Contrary to popular notions, despite its popularity, King Kong didn’t lead to a prominent career, as could be expected, and hence, Wray continued to make largely low-budget actioners.
Wray declined the offer to play a small part in the 1976 remake of “King Kong,” in which Jessica Lange was Kong’s co-star. She claimed that she disliked the script, and felt a remake could never equal the impact of the original.
In her 1989 autobiography, “On the Other Hand,” she described her many romances with writers, including her first husband, John Monk Saunders, whom she married at the young age of 19. A Rhodes scholar and screenwriter, known for such legendary films as Wings and The Dawn Patrol, he was a womanizer, an alcoholic and a drug addict.
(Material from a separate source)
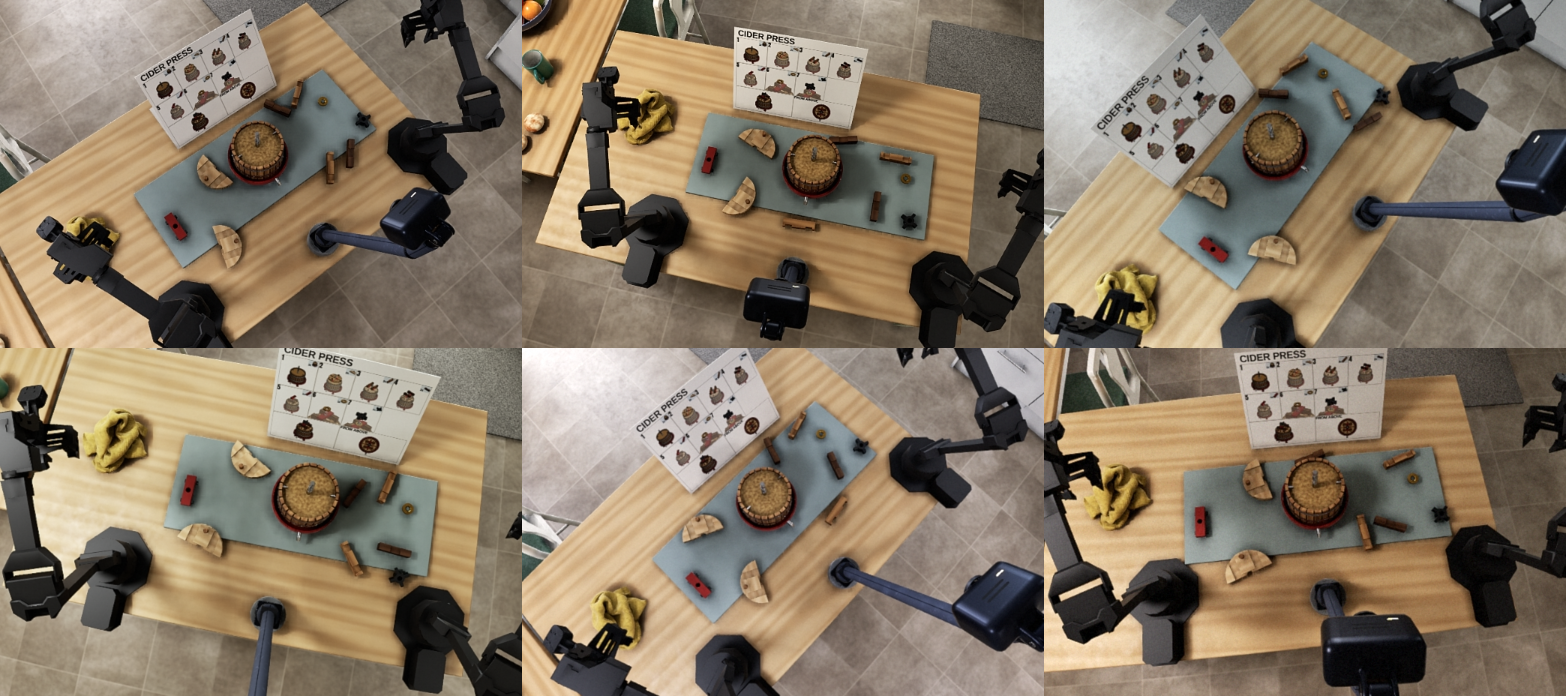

Wray divorced him, she later said, after he injected her with drugs while she was sleeping. sold their house and their furniture and kept the money and disappeared for a time with their baby daughter. Saunders’s life ended tragically, when he hanged himself in 1940 at age 43.
Wray had a long romance with the noted playwright-scripter Clifford Odets.
In 1942, she was married to Robert Riskin, the Oscar-winning screenwriter of “It Happened One Night,” “Mr. Deeds Goes to Town” and “Lost Horizon.” He suffered a stroke in 1950 and died five years later.
After Riskin’s death, she married Sanford Rothenberg, a neurosurgeon, who had been one of Riskin’s doctors; Rothenberg died in 1991.
Wray retired in 1942, but she continued to make occasional movies in the 1950s.
She starred in the sitcom “The Pride of the Family” from 1953 to 1955.
In the mid-1950s, Wray appeared in mostly secondary roles in Hollywood films like “Small Town Girl” (1953), “The Cobweb” and “Queen Bee,” both in 1955, “Tammy and the Bachelor” (1957).
She finally retired from the big screen after “Summer Love” and “Dragstrip Riot,” both in 1958.
However, in 1979, she could not refuse an offer to appear with Henry Fonda in 1979 TV picture Gideon’s Trumpet.
Wray also wrote plays, some of which were produced in regional theaters all over the country.
Though she initially resented the way that King Kong has shaped and then dominated people’s perception of her as an actress, she eventually came to appreciate both the film and her place in Hollywood history because of that movie.
“I find it not acceptable when people blame Hollywood for the things that happened to them. Films are wonderful. I’ve had a beautiful life because of films,” she said in later years.
Wray died on August 7, 2004, at her Manhattan apartment. She was 96.